RestrictedThe agent cannot perform the action.

Personal agent design checklist

AreaCheck
TaskThe task is narrow, repeatable, and measurable.
InputsRequired inputs and accepted formats are defined.
OutputsThe response format and quality criteria are documented.
ToolsThe agent has the minimum tools required to complete the task.
PermissionsHigh-risk actions require human approval.
LoggingTool calls, errors, and final outputs are recorded.
TestingSuccess, error, and edge cases are tested before production use.

Review checklist

Before running an agent in a real workflow, I confirm:

  • The task is narrow and measurable.
  • The input format is documented.
  • The output format is documented.
  • The agent has clear stop conditions.
  • The agent does not have unnecessary tool access.
  • High-risk actions require review.
  • Logs are available for tool calls and errors.
  • Test cases include success, failure, missing data, and unclear requests.

Example workflow pattern

I use this pattern for chatbot and AI agent workflow notes:

  1. Receive the user request.
  2. Check whether the request matches the allowed task.
  3. Ask for missing required information.
  4. Produce a draft or proposed action.
  5. Request human approval when the action is risky.
  6. Log the result, errors, and next steps.

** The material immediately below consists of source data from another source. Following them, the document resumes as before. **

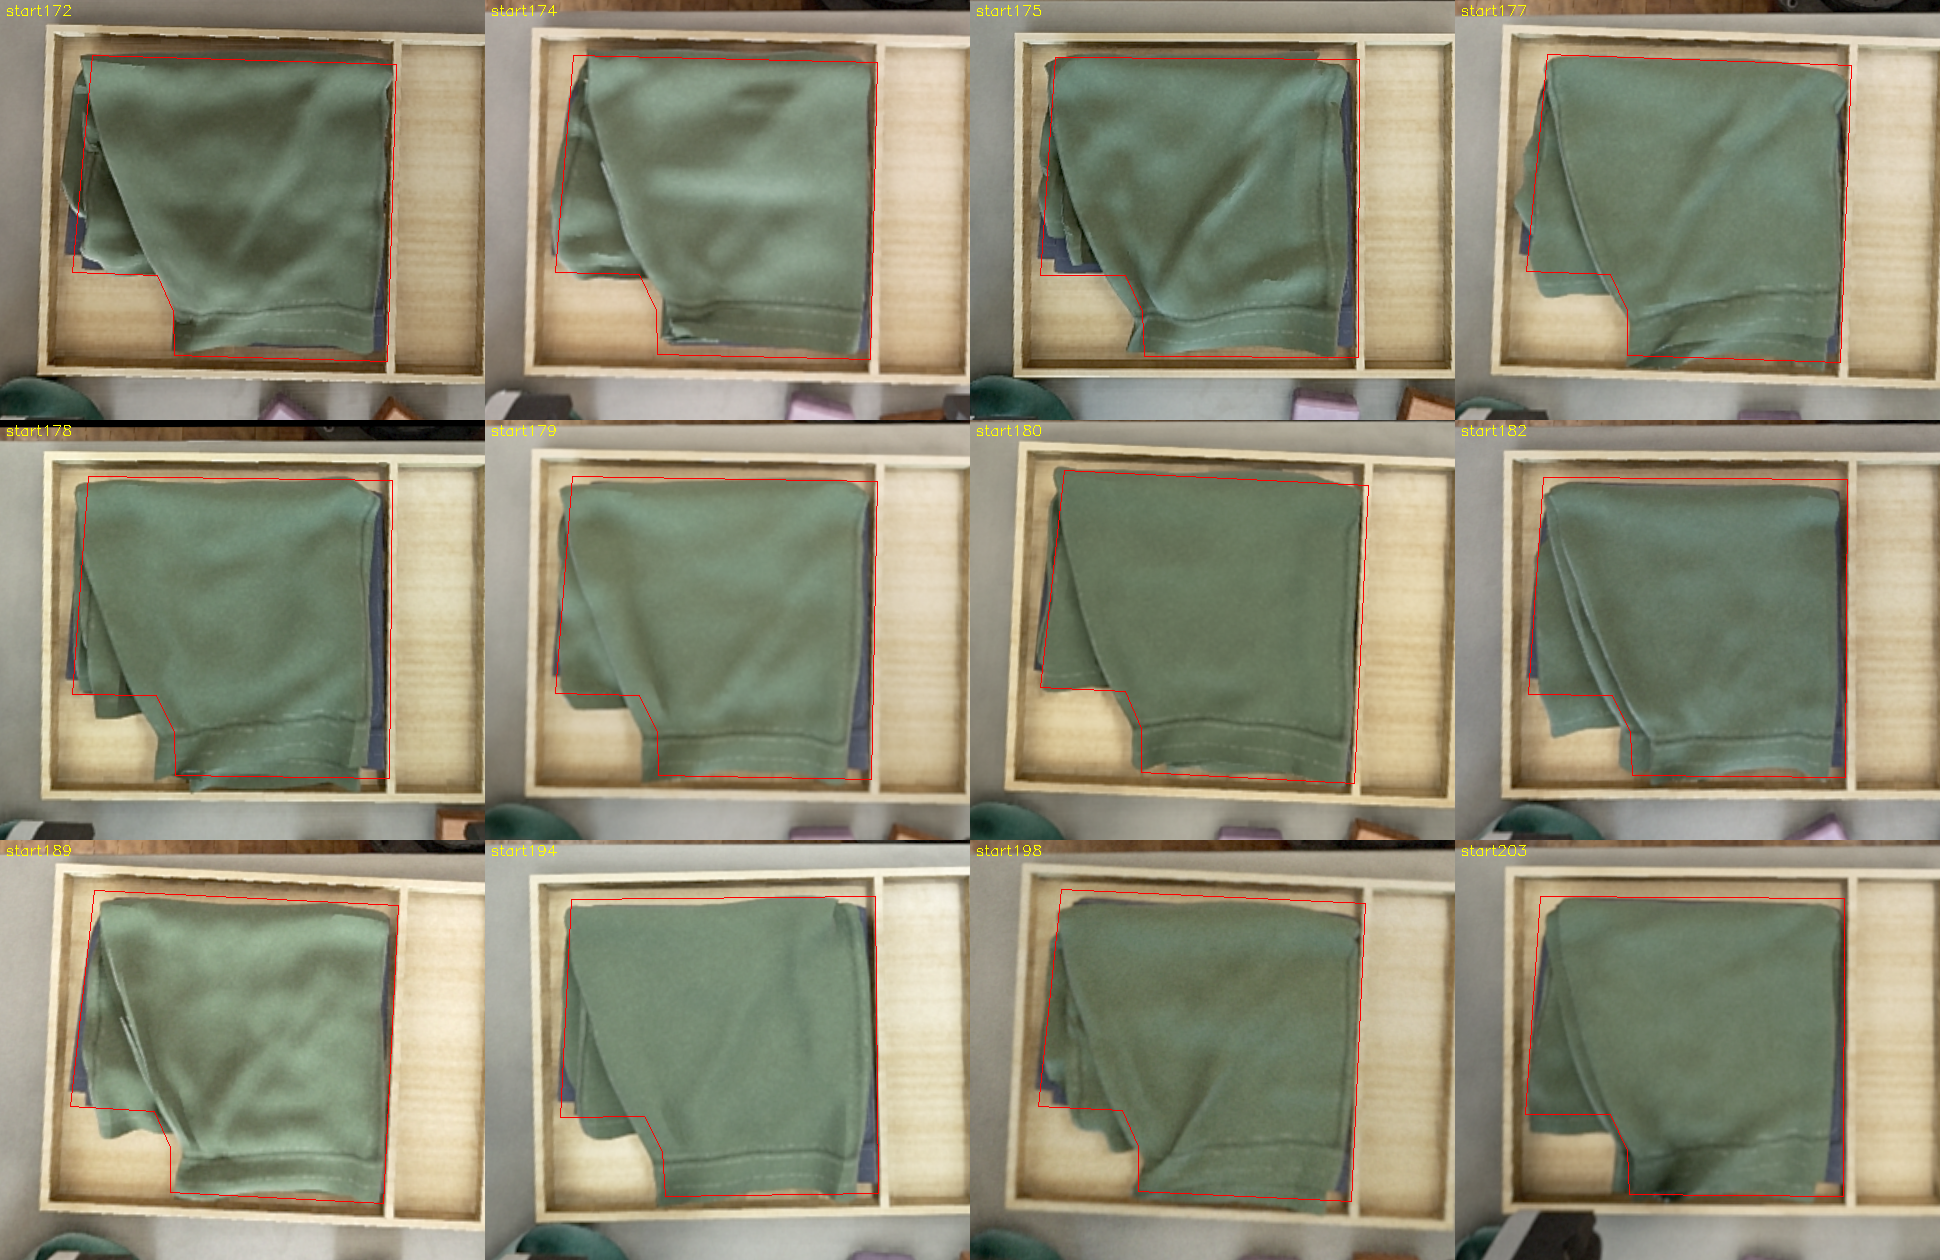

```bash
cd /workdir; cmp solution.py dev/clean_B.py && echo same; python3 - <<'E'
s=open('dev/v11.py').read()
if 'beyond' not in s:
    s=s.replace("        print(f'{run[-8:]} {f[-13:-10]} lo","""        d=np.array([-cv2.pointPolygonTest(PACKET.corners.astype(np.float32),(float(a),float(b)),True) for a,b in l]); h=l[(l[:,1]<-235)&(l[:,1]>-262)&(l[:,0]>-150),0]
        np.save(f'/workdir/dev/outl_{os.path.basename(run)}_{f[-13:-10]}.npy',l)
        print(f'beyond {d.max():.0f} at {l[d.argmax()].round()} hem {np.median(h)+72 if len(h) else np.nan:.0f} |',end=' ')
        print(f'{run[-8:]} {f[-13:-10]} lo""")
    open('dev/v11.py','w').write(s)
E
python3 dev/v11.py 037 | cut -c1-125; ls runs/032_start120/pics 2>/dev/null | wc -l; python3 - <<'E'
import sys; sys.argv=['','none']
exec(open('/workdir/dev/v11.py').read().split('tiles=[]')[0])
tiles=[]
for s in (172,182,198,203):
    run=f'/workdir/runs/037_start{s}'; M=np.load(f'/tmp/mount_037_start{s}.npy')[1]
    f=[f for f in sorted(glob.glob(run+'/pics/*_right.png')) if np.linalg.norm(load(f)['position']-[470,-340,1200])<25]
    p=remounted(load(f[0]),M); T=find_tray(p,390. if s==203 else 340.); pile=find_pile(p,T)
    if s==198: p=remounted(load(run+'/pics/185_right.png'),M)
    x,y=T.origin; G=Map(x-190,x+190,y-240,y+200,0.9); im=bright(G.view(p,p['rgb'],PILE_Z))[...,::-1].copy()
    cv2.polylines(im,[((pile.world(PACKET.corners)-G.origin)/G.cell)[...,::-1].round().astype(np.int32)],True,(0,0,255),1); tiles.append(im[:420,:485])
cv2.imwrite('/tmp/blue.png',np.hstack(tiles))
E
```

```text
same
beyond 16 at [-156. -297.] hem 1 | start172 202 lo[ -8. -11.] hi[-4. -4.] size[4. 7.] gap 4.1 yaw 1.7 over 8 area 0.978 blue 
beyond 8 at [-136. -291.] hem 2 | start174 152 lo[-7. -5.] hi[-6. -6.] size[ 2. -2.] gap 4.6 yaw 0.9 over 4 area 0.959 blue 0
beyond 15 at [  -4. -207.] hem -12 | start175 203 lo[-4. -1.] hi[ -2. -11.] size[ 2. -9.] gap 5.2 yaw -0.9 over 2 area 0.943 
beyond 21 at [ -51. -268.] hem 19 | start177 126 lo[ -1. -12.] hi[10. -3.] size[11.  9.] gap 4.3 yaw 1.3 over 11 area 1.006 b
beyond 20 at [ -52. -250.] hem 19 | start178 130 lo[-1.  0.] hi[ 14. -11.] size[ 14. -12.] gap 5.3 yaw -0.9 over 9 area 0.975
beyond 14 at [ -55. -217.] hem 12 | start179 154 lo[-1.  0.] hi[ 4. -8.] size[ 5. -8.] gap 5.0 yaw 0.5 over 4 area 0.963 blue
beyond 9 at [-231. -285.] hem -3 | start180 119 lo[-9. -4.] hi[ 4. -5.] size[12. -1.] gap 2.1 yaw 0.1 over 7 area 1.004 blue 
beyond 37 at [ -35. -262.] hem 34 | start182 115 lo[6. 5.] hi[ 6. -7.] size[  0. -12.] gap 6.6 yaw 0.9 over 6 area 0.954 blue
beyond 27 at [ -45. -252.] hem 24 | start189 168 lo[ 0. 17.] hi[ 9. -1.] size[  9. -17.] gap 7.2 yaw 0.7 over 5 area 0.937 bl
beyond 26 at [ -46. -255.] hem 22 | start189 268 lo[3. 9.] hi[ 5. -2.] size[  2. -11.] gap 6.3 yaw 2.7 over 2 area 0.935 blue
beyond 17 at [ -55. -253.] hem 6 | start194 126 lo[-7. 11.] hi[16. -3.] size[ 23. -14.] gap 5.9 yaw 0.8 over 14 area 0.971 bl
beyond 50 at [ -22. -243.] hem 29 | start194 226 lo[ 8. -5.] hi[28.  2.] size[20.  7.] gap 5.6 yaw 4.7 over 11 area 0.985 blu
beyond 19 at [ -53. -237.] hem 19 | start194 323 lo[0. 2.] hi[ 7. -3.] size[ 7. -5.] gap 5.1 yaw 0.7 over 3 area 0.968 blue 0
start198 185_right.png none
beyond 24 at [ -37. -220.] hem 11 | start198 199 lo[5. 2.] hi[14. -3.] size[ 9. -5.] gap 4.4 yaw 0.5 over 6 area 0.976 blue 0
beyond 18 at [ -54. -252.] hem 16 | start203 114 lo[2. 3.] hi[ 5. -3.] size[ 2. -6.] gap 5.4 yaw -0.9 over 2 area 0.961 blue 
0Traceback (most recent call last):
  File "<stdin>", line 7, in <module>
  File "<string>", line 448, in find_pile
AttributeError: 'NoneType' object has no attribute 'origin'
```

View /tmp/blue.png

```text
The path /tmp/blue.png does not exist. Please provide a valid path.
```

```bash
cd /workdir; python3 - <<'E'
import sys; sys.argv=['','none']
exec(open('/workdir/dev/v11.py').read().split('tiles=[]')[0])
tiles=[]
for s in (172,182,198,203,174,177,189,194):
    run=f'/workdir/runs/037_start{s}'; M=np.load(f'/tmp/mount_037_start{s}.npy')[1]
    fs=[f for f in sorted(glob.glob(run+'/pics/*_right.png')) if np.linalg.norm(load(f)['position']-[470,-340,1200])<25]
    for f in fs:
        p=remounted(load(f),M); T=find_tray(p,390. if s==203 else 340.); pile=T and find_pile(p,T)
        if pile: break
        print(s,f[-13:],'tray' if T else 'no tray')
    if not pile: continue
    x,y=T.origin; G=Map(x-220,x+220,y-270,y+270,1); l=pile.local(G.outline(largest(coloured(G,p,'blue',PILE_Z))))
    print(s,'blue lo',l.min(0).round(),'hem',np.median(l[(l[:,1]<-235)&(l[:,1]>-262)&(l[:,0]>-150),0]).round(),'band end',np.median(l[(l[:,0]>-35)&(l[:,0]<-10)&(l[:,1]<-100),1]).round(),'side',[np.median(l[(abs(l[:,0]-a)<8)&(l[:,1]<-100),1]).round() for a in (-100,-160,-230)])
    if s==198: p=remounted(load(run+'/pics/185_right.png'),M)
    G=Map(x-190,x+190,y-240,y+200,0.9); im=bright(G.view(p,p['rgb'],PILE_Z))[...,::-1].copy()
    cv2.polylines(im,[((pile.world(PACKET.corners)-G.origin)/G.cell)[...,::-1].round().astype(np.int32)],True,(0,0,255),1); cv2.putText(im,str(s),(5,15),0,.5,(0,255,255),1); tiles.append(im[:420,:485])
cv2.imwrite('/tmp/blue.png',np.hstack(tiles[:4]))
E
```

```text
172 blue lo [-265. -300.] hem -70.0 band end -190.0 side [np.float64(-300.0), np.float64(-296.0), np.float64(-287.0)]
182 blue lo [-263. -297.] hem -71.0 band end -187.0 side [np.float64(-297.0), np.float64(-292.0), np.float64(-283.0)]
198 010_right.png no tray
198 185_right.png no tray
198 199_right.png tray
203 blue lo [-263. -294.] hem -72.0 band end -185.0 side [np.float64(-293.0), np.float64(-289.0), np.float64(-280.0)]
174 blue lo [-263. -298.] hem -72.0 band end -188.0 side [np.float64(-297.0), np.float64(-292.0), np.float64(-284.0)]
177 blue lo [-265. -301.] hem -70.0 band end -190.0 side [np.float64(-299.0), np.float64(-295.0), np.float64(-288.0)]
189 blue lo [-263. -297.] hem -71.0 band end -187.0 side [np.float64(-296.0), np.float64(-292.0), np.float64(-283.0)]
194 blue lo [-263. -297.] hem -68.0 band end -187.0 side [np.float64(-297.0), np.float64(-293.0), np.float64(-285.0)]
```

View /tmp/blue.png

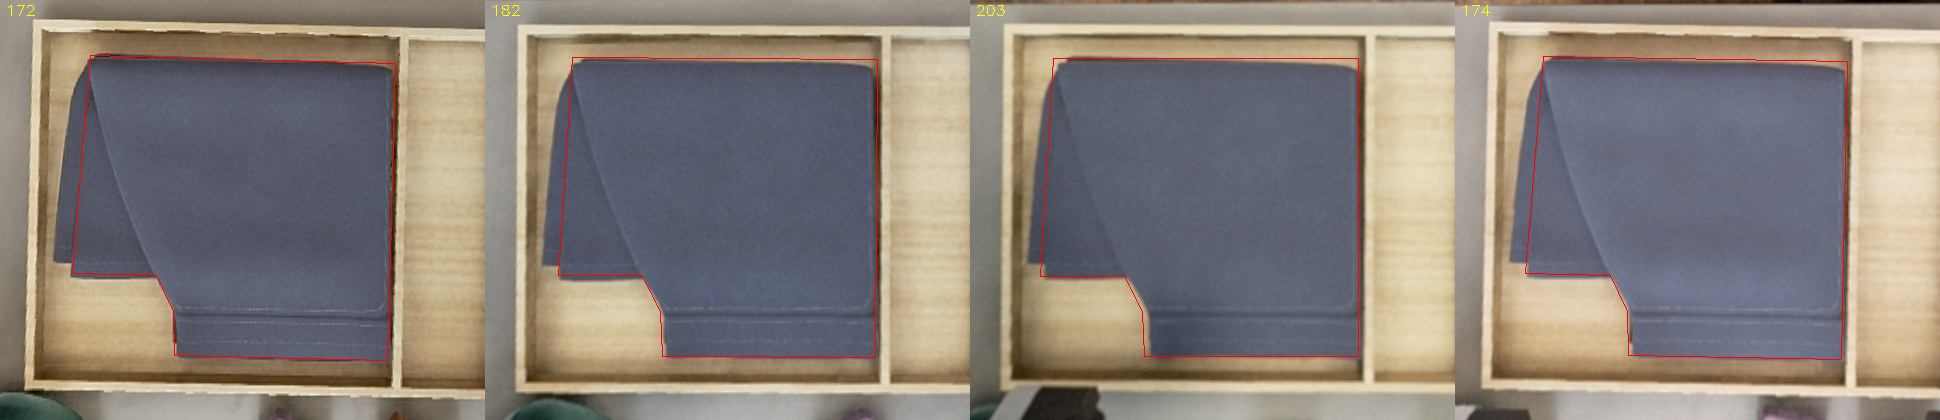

This pattern keeps automation useful without giving the agent uncontrolled authority.

Optional: Human-in-the-loop review

I use human review when an agent can publish content, change production data, send messages, spend money, or trigger cloud infrastructure changes. Human-in-the-loop review means I approve or reject the agent’s proposed action before it runs.

Troubleshooting

The agent produces inconsistent outputs

Tighten the instructions, require a structured output format, reduce the task scope, and add examples of accepted and rejected outputs.

The agent uses the wrong tool

Rename tools clearly, describe when each tool should be used, and remove tools that are not needed for the workflow.

The automation is risky

Reduce permissions, add approval steps, limit the actions the agent can take, and log every tool call for review.